I wasn't sure how to respond, because in the heat of the moment I did not immediately recall the origin of the big briefs.
This did not prevent my wife from making the most of her discovery. "LOOK AT ME!" she shrieked in obvious delight, stepping into the super-sized skivvies and pulling them over her yoga pants like the world's biggest diaper.
Then, clenching the elasticized waistband to prevent the underpants from falling to the floor, she waddled into the den to model them for our daughter, who wondered aloud if they once belonged to Jabba the Hutt.
Not that I am embarrassed, but this seems as good a time as any for me to pause and share a few breaking underpants-related news items that have been making headlines around the globe.
In our first brief about briefs, the French clothing brand Hermes is offering the perfect Christmas gift on its website -- a pair of woven boxers with a hefty price tag of $470. Yes, for a single pair of skivvies. For that price, you could buy yourself a big-screen TV, although it probably wouldn't be as comfortable.

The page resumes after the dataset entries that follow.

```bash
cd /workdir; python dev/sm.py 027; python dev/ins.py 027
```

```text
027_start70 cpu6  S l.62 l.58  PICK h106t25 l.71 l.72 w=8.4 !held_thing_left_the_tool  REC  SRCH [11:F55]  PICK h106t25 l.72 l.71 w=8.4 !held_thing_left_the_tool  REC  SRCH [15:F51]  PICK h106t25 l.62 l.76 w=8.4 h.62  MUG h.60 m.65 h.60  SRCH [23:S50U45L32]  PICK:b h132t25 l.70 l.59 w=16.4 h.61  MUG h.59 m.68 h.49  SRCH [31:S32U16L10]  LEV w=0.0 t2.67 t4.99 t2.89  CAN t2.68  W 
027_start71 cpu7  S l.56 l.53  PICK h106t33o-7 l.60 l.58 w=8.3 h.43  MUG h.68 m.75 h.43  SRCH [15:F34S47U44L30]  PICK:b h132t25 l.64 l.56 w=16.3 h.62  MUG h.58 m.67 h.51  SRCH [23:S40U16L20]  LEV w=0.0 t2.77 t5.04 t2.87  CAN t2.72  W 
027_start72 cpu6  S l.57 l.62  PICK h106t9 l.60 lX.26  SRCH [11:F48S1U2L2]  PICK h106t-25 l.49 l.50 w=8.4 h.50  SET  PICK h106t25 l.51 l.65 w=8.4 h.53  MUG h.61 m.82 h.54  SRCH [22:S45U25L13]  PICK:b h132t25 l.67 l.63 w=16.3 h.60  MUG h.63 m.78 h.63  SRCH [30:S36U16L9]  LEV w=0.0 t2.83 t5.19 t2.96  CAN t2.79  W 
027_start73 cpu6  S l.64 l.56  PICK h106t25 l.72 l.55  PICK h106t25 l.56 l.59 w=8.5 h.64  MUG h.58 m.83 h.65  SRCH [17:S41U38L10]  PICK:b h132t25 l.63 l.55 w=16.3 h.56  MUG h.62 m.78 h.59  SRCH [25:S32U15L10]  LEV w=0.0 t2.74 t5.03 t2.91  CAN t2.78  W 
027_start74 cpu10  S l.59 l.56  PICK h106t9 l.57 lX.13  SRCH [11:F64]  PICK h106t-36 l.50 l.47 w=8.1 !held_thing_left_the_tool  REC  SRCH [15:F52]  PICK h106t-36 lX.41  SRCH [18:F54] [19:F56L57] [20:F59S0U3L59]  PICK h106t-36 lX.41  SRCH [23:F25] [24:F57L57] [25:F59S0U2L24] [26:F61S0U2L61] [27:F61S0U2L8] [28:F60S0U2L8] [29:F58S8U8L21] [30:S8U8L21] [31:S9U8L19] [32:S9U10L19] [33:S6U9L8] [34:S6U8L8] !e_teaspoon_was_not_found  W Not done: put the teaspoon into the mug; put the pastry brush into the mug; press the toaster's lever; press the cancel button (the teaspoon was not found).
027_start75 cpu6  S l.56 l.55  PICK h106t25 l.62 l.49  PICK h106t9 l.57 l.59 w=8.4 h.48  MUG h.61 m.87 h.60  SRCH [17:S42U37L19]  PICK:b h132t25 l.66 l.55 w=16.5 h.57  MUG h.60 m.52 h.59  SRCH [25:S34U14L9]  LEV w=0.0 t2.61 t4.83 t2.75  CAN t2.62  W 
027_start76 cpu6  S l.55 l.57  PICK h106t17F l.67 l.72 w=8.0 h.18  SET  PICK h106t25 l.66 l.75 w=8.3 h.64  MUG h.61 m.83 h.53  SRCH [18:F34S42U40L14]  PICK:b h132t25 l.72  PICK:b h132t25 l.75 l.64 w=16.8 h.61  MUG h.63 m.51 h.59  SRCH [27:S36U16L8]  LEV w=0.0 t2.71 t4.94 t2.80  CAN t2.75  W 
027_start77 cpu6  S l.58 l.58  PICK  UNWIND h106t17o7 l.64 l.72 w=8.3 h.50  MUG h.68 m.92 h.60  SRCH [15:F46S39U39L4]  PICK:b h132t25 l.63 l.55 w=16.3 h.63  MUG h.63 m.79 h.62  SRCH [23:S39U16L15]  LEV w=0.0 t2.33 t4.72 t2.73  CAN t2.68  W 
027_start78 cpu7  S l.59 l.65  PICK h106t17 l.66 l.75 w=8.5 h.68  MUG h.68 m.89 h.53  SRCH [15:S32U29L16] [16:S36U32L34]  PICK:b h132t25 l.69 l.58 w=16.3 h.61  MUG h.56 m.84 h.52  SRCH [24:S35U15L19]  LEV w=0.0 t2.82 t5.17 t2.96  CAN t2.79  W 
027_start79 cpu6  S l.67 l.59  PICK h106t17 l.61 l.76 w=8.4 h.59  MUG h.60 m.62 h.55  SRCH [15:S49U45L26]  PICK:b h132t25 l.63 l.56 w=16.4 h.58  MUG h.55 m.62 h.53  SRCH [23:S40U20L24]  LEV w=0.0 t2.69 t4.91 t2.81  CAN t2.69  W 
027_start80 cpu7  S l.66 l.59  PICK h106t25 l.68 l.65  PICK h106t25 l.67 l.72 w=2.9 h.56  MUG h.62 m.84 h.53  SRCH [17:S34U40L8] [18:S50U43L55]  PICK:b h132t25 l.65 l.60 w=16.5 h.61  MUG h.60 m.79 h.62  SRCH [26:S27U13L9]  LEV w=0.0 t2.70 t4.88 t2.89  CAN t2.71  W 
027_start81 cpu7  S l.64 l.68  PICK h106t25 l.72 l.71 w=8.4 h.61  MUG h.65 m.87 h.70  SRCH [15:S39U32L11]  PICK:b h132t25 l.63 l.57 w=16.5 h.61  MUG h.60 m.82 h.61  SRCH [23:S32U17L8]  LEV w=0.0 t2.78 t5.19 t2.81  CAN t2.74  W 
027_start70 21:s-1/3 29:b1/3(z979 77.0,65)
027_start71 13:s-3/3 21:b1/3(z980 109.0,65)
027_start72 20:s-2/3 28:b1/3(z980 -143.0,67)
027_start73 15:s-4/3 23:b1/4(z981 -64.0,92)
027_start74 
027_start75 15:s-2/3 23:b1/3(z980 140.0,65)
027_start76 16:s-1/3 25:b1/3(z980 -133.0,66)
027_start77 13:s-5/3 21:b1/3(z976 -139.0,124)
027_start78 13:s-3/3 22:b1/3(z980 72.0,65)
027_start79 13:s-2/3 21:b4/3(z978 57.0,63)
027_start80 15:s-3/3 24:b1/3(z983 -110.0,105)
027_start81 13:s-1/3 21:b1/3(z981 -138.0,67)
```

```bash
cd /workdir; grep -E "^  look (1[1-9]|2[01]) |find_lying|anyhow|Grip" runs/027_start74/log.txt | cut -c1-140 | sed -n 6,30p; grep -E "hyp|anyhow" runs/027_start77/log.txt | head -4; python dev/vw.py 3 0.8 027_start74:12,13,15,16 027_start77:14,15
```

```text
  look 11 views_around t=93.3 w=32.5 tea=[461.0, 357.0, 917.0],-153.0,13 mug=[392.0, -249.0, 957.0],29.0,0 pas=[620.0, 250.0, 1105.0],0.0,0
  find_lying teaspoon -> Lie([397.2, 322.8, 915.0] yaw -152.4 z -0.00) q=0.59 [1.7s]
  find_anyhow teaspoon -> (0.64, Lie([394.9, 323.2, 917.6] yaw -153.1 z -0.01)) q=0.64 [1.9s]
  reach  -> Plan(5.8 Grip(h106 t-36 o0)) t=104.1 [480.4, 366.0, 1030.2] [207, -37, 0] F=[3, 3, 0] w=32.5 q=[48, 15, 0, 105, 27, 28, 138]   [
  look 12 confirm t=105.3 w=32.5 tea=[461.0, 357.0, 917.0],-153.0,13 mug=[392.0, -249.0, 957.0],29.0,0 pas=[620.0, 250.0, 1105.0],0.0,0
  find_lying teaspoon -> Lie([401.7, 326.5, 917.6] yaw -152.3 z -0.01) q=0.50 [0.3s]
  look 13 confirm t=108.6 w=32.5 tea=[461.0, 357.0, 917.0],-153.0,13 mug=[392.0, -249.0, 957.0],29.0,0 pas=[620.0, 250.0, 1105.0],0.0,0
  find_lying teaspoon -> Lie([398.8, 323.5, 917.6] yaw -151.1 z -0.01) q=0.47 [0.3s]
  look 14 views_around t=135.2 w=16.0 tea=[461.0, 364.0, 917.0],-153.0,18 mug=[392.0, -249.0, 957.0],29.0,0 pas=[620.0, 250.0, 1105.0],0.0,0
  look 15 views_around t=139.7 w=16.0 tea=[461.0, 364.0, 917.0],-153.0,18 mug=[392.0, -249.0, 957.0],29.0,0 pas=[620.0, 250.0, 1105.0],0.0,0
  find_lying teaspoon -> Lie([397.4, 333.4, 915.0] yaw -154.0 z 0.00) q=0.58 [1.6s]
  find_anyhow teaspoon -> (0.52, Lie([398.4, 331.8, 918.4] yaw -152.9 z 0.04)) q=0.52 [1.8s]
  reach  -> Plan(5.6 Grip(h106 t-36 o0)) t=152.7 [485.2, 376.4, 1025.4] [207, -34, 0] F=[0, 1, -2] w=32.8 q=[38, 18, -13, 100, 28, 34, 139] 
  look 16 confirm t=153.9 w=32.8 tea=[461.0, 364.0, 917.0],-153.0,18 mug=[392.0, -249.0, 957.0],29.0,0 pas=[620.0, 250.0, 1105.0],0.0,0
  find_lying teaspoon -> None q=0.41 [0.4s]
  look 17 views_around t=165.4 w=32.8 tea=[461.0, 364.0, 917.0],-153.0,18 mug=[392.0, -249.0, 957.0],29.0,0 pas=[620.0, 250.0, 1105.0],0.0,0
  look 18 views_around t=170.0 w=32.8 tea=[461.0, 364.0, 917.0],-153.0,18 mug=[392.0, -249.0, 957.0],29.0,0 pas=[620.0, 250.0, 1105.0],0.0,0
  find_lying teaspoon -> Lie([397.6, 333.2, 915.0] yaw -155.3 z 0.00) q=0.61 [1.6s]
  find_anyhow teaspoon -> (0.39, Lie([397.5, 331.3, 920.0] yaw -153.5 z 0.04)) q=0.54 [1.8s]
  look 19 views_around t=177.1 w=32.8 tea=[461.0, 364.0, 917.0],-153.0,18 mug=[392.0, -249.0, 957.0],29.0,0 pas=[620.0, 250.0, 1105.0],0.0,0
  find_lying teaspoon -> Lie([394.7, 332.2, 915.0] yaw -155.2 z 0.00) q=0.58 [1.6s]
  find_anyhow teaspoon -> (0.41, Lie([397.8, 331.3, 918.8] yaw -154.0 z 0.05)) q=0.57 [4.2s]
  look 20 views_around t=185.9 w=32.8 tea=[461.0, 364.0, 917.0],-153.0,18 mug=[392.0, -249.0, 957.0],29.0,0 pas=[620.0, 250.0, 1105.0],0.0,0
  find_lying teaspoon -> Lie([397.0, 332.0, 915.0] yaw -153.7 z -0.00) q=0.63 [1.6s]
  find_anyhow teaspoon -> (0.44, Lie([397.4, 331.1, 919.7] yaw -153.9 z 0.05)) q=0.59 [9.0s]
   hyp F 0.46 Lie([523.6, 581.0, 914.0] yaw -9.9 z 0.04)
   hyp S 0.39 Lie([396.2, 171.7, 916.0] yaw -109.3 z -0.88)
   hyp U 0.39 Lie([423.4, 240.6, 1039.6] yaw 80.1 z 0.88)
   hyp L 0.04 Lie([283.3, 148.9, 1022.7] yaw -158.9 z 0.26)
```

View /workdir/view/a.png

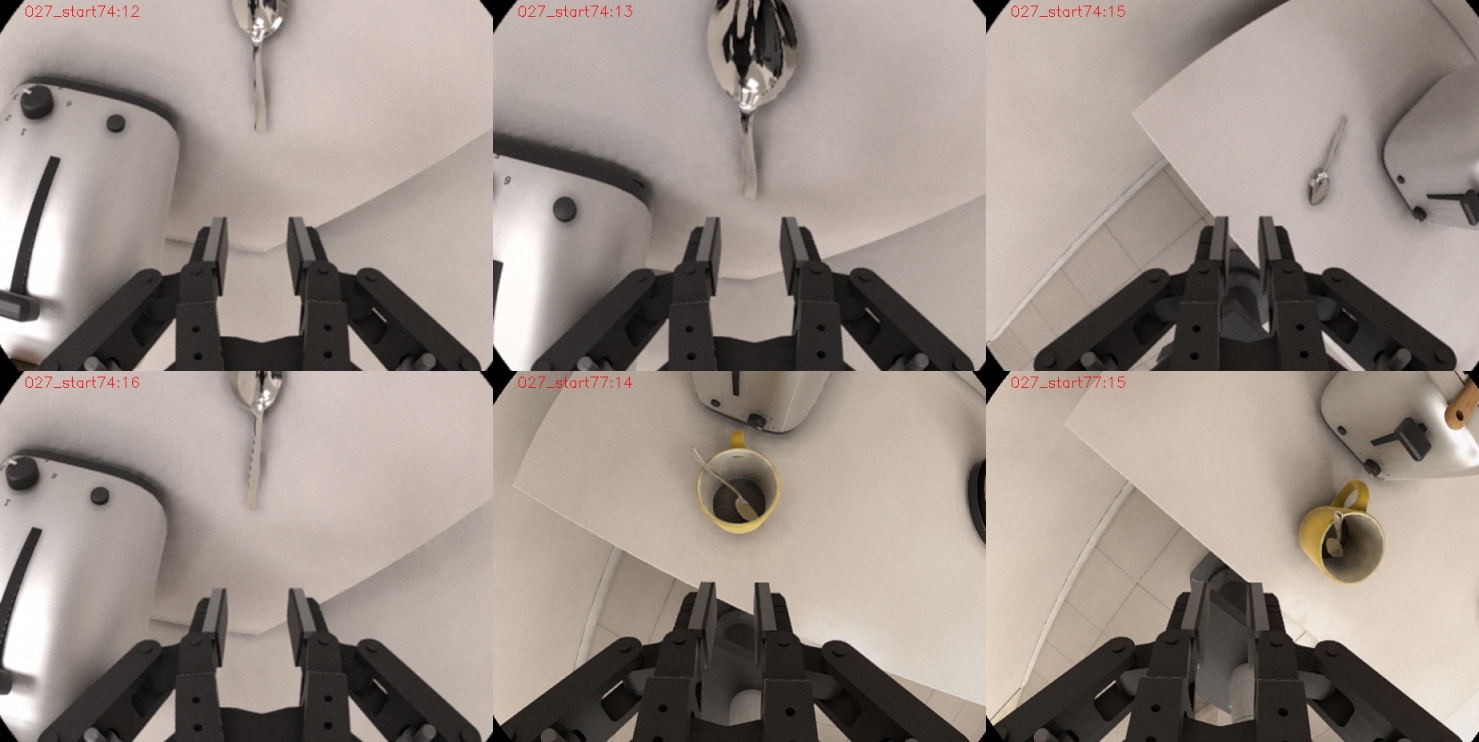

Next, movie fans will be thrilled to hear Jockey International Inc. has released a line of old-school underpants inspired by the upcoming comedy Anchorman 2: The Legend Continues, in which comedian Will Ferrell reprises his role as inane TV newsman Ron Burgundy. The marketing campaign for the retro underwear, which come in "Sex Panther Red" and "Beard of Zeus Blue," advises guys to, quote: "Give your little anchorman the support he deserves."
Finally, in an effort to make the world a better place, a husband and wife team of researchers from Israel has just developed a system that will allow you, the consumer, to produce your own underpants at home.
According to a story I read and partially understood, they have created something called "cosyflex" -- a stretchy, biodegradable fabric that, with the aid of a 3D printer, can be turned into a pair of disposable underpants in less than three seconds.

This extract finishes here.